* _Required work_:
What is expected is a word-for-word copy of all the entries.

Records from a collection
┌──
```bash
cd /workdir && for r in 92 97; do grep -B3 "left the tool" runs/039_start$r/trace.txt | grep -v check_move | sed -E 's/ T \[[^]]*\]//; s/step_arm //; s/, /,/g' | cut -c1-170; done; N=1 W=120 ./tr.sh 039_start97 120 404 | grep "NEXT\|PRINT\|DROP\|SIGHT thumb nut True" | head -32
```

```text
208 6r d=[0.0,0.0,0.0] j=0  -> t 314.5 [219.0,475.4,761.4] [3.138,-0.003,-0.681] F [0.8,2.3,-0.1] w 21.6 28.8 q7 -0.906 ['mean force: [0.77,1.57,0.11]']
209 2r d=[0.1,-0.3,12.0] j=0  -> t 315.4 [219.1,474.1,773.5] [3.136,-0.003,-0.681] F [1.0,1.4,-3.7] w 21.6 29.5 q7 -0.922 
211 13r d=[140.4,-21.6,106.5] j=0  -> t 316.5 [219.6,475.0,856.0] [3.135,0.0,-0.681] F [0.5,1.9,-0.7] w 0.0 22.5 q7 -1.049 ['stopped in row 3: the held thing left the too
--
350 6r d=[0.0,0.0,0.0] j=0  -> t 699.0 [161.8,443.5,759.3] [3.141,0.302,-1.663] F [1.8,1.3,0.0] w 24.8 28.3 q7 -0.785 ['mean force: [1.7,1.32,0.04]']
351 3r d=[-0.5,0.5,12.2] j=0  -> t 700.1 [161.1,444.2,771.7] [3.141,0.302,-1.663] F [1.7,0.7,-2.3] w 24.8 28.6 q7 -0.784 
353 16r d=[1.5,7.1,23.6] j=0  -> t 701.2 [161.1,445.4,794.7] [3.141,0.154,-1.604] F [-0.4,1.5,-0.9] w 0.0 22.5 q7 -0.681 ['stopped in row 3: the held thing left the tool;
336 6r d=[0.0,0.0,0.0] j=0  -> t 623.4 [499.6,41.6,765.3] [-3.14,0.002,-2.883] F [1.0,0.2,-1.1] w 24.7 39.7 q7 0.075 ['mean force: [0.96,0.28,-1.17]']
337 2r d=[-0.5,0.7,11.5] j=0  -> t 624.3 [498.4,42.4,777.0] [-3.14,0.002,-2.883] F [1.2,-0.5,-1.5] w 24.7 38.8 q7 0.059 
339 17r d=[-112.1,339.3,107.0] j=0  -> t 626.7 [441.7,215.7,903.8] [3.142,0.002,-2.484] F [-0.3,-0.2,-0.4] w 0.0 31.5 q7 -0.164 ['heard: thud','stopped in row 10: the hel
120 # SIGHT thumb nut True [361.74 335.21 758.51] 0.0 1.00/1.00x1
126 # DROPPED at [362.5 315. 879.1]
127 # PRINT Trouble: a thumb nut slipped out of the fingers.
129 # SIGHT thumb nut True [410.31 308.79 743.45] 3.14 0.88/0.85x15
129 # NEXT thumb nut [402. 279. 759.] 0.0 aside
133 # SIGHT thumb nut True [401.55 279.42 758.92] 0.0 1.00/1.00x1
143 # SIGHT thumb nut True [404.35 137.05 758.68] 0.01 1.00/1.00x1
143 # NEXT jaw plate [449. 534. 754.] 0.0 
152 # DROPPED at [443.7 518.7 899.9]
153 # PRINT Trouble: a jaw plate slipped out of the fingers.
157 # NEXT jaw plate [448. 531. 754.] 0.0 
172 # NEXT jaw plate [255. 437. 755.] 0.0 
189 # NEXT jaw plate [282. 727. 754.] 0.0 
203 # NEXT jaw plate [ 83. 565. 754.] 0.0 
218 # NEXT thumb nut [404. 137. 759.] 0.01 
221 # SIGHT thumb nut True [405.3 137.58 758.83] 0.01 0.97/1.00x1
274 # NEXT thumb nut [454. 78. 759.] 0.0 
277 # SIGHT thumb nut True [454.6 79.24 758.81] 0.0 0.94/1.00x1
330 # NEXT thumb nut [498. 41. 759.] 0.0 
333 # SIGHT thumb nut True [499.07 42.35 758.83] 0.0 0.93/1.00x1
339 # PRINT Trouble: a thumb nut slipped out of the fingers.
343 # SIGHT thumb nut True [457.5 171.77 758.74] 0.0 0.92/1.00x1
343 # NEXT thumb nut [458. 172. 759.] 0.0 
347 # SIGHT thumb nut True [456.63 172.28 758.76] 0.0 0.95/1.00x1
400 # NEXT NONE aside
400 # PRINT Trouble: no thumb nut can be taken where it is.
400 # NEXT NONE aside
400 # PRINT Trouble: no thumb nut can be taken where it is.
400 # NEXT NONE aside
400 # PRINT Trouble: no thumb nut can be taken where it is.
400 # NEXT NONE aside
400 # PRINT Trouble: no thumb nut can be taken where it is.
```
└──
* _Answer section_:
```bash
cd /workdir && for r in 92 97; do grep -B3 "left the tool" runs/039_start$r/trace.txt | grep -v check_move | sed -E 's/ T \[[^]]*\]//; s/step_arm //; s/, /,/g' | cut -c1-170; done; N=1 W=120 ./tr.sh 039_start97 120 404 | grep "NEXT\|PRINT\|DROP\|SIGHT thumb nut True" | head -32
```

```text
208 6r d=[0.0,0.0,0.0] j=0  -> t 314.5 [219.0,475.4,761.4] [3.138,-0.003,-0.681] F [0.8,2.3,-0.1] w 21.6 28.8 q7 -0.906 ['mean force: [0.77,1.57,0.11]']
209 2r d=[0.1,-0.3,12.0] j=0  -> t 315.4 [219.1,474.1,773.5] [3.136,-0.003,-0.681] F [1.0,1.4,-3.7] w 21.6 29.5 q7 -0.922 
211 13r d=[140.4,-21.6,106.5] j=0  -> t 316.5 [219.6,475.0,856.0] [3.135,0.0,-0.681] F [0.5,1.9,-0.7] w 0.0 22.5 q7 -1.049 ['stopped in row 3: the held thing left the too
--
350 6r d=[0.0,0.0,0.0] j=0  -> t 699.0 [161.8,443.5,759.3] [3.141,0.302,-1.663] F [1.8,1.3,0.0] w 24.8 28.3 q7 -0.785 ['mean force: [1.7,1.32,0.04]']
351 3r d=[-0.5,0.5,12.2] j=0  -> t 700.1 [161.1,444.2,771.7] [3.141,0.302,-1.663] F [1.7,0.7,-2.3] w 24.8 28.6 q7 -0.784 
353 16r d=[1.5,7.1,23.6] j=0  -> t 701.2 [161.1,445.4,794.7] [3.141,0.154,-1.604] F [-0.4,1.5,-0.9] w 0.0 22.5 q7 -0.681 ['stopped in row 3: the held thing left the tool;
336 6r d=[0.0,0.0,0.0] j=0  -> t 623.4 [499.6,41.6,765.3] [-3.14,0.002,-2.883] F [1.0,0.2,-1.1] w 24.7 39.7 q7 0.075 ['mean force: [0.96,0.28,-1.17]']
337 2r d=[-0.5,0.7,11.5] j=0  -> t 624.3 [498.4,42.4,777.0] [-3.14,0.002,-2.883] F [1.2,-0.5,-1.5] w 24.7 38.8 q7 0.059 
339 17r d=[-112.1,339.3,107.0] j=0  -> t 626.7 [441.7,215.7,903.8] [3.142,0.002,-2.484] F [-0.3,-0.2,-0.4] w 0.0 31.5 q7 -0.164 ['heard: thud','stopped in row 10: the hel
120 # SIGHT thumb nut True [361.74 335.21 758.51] 0.0 1.00/1.00x1
126 # DROPPED at [362.5 315. 879.1]
127 # PRINT Trouble: a thumb nut slipped out of the fingers.
129 # SIGHT thumb nut True [410.31 308.79 743.45] 3.14 0.88/0.85x15
129 # NEXT thumb nut [402. 279. 759.] 0.0 aside
133 # SIGHT thumb nut True [401.55 279.42 758.92] 0.0 1.00/1.00x1
143 # SIGHT thumb nut True [404.35 137.05 758.68] 0.01 1.00/1.00x1
143 # NEXT jaw plate [449. 534. 754.] 0.0 
152 # DROPPED at [443.7 518.7 899.9]
153 # PRINT Trouble: a jaw plate slipped out of the fingers.
157 # NEXT jaw plate [448. 531. 754.] 0.0 
172 # NEXT jaw plate [255. 437. 755.] 0.0 
189 # NEXT jaw plate [282. 727. 754.] 0.0 
203 # NEXT jaw plate [ 83. 565. 754.] 0.0 
218 # NEXT thumb nut [404. 137. 759.] 0.01 
221 # SIGHT thumb nut True [405.3 137.58 758.83] 0.01 0.97/1.00x1
274 # NEXT thumb nut [454. 78. 759.] 0.0 
277 # SIGHT thumb nut True [454.6 79.24 758.81] 0.0 0.94/1.00x1
330 # NEXT thumb nut [498. 41. 759.] 0.0 
333 # SIGHT thumb nut True [499.07 42.35 758.83] 0.0 0.93/1.00x1
339 # PRINT Trouble: a thumb nut slipped out of the fingers.
343 # SIGHT thumb nut True [457.5 171.77 758.74] 0.0 0.92/1.00x1
343 # NEXT thumb nut [458. 172. 759.] 0.0 
347 # SIGHT thumb nut True [456.63 172.28 758.76] 0.0 0.95/1.00x1
400 # NEXT NONE aside
400 # PRINT Trouble: no thumb nut can be taken where it is.
400 # NEXT NONE aside
400 # PRINT Trouble: no thumb nut can be taken where it is.
400 # NEXT NONE aside
400 # PRINT Trouble: no thumb nut can be taken where it is.
400 # NEXT NONE aside
400 # PRINT Trouble: no thumb nut can be taken where it is.
```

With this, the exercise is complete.